Future projections of precipitation are less certain than projections of temperature change due to high natural year-to-year variability (Figure 5). Out of the four climate models underlying this analysis, two models project an increase in mean annual precipitation over Côte d’Ivoire under RCP6.0, while two models show no clear trend under the same scenario. Median model projections for RCP2.6 show a slight increase in precipitation until 2080, while median model projections for RCP6.0 show a stronger precipitation increase of 65 mm by 2080 compared to year 2000. Higher concentration pathways suggest an overall wetter future climate for Côte d’Ivoire.

Heavy precipitation events

Figure 6: Projections of the number of days with heavy precipitation over Côte d’Ivoire for different GHG emissions scenarios.

In response to global warming, heavy precipitation events are expected to become more intense in many parts of the world due to the increased water vapour holding capacity of a warmer atmosphere. At the same time, the number of days with heavy precipitation events is expected to increase. This tendency is also found in climate projections for Côte d’Ivoire (Figure 6), with climate models projecting an increase in the number of days with heavy precipitation, from 7 days per year in 2000 to 8 (RCP2.6) and 10 days per year (RCP6.0) in 2080.

Soil moisture

Figure 7: Soil moisture projections for Côte d’Ivoire for different GHG emissions scenarios, relative to the year 2000.

Soil moisture is an important indicator for drought conditions. In addition to soil parameters and management, it depends on both precipitation and evapotranspiration and therefore also on temperature, as higher temperatures translate into higher potential evapotranspiration. Annual mean top 1-m soil moisture projections for Côte d’Ivoire show a decrease of 3.0 % under RCP2.6 and 1.7 % under RCP6.0 by 2080 compared to the year 2000 (Figure 7). However, looking at the different models underlying this analysis, there is large year-to-year variability and modelling uncertainty, which makes it difficult to identify a clear trend.

Potential evapotranspiration

Figure 8: Potential evapotranspiration projections for Côte d’Ivoire for different GHG emissions scenarios, relative to the year 2000.

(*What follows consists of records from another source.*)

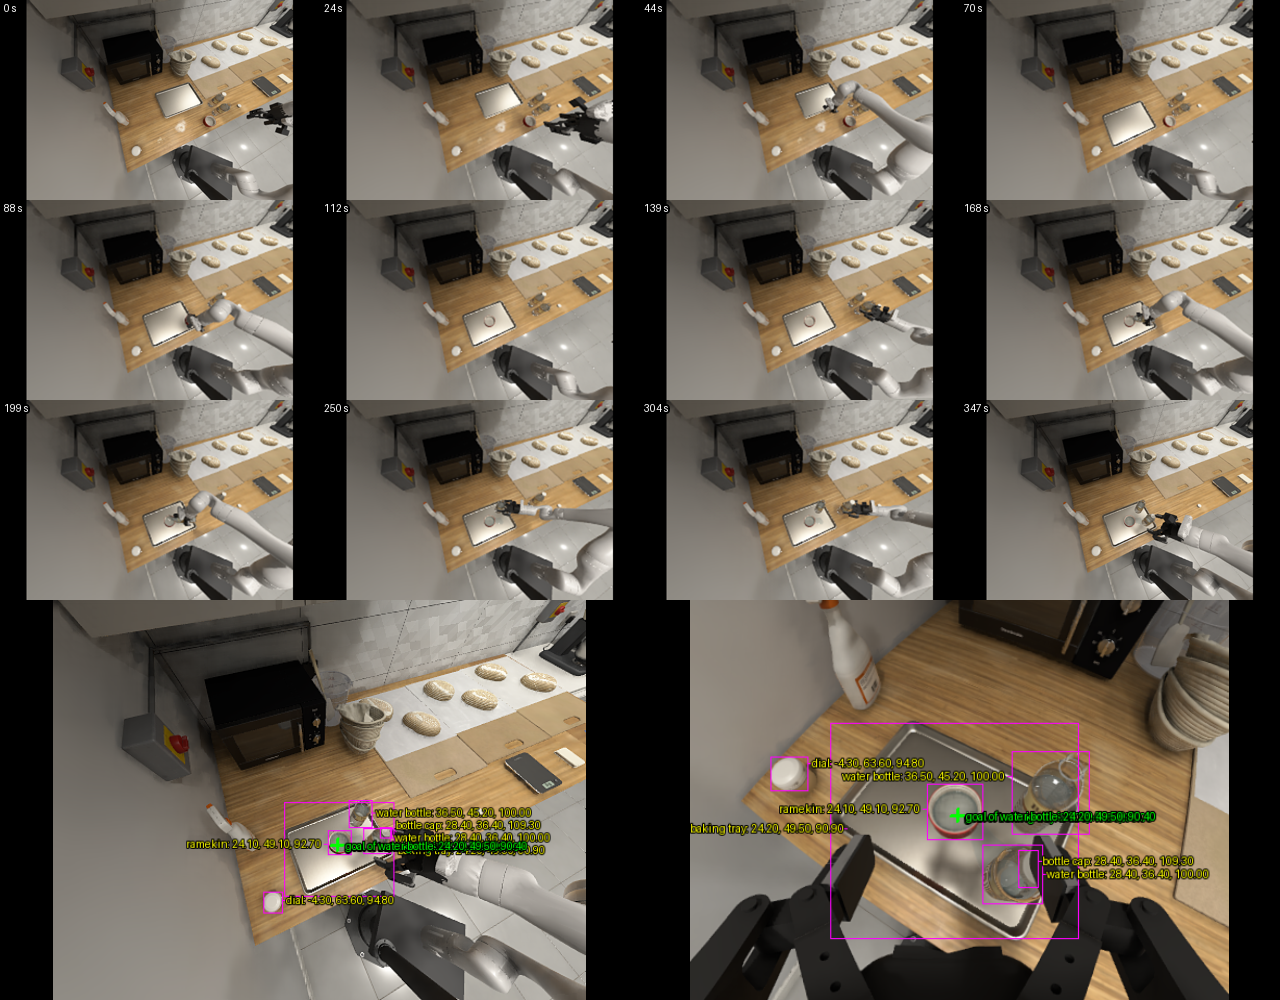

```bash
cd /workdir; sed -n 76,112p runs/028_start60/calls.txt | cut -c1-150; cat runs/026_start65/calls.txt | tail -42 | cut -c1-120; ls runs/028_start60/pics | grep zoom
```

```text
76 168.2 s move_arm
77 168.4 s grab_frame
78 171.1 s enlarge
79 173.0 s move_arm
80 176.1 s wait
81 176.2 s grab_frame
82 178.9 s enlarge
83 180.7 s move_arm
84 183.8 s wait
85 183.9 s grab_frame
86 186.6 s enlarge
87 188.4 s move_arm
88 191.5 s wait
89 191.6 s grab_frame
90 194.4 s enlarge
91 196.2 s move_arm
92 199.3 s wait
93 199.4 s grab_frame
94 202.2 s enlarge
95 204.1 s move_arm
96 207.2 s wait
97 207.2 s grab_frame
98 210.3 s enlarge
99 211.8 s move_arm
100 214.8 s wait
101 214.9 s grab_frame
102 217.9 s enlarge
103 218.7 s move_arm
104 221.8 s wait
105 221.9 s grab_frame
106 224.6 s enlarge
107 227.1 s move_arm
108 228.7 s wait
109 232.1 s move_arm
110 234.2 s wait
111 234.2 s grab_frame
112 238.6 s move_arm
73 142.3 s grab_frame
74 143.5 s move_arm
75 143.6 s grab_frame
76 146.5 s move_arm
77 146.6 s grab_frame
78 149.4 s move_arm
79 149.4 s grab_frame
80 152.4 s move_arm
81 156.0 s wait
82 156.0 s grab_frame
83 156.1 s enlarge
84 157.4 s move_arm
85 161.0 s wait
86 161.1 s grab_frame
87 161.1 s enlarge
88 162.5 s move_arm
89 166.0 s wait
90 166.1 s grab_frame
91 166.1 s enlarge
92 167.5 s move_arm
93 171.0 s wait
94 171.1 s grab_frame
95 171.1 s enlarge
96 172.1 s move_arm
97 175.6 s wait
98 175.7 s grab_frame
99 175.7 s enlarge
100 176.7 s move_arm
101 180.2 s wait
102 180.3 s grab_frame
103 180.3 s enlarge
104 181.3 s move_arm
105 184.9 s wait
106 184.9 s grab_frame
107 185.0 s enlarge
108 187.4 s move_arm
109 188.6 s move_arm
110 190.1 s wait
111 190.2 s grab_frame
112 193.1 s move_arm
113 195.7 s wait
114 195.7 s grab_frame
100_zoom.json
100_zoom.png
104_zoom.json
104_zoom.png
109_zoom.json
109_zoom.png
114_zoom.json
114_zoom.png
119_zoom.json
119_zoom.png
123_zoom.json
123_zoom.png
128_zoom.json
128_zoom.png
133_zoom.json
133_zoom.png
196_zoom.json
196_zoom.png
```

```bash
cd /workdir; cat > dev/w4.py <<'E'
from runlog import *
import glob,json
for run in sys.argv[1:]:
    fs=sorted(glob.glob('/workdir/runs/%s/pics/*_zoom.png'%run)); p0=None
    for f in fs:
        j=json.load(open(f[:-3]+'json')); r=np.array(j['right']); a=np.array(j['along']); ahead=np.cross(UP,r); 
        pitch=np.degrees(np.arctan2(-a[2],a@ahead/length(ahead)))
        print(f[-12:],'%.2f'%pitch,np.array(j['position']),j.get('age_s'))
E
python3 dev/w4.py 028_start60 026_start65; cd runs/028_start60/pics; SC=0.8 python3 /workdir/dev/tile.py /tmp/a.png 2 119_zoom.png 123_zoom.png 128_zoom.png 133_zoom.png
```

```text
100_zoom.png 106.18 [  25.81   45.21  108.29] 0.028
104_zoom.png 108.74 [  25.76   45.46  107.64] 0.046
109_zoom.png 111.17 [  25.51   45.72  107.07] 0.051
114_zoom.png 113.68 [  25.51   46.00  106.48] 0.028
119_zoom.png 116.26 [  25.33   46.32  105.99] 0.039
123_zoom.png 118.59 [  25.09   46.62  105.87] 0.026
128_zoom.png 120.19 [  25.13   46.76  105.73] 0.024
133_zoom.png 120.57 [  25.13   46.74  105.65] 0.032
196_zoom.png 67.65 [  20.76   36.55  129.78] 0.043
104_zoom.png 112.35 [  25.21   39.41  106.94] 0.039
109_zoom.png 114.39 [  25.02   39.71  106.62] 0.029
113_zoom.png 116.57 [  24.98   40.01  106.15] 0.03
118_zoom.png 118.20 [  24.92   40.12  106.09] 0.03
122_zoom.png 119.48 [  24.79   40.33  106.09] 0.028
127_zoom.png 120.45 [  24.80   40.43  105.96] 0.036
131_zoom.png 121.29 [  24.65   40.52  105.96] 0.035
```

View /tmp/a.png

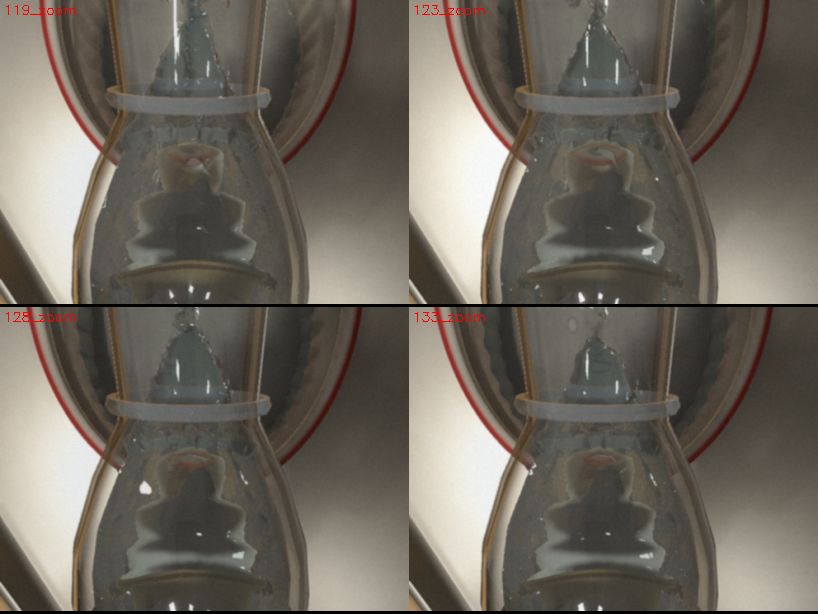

Potential evapotranspiration is the amount of water that would be evaporated and transpired if sufficient water was available at and below land surface. Since warmer air can hold more water vapour, it is expected that global warming will increase potential evapotranspiration in most regions of the world. In line with this expectation, hydrological projections for Côte d’Ivoire indicate a stronger and more continuous rise of potential evapotranspiration under RCP6.0 than under RCP2.6 (Figure 8). Under RCP6.0, potential evapotranspiration is projected to increase by 2.8 % in 2030, 4.0 % in 2050 and 6.6 % in 2080 compared to year 2000 levels.

4 Changes are expressed relative to year 1876 temperature levels using the multi-model median temperature change from 1876 to 2000 as a proxy for the observed historical warming over that time period.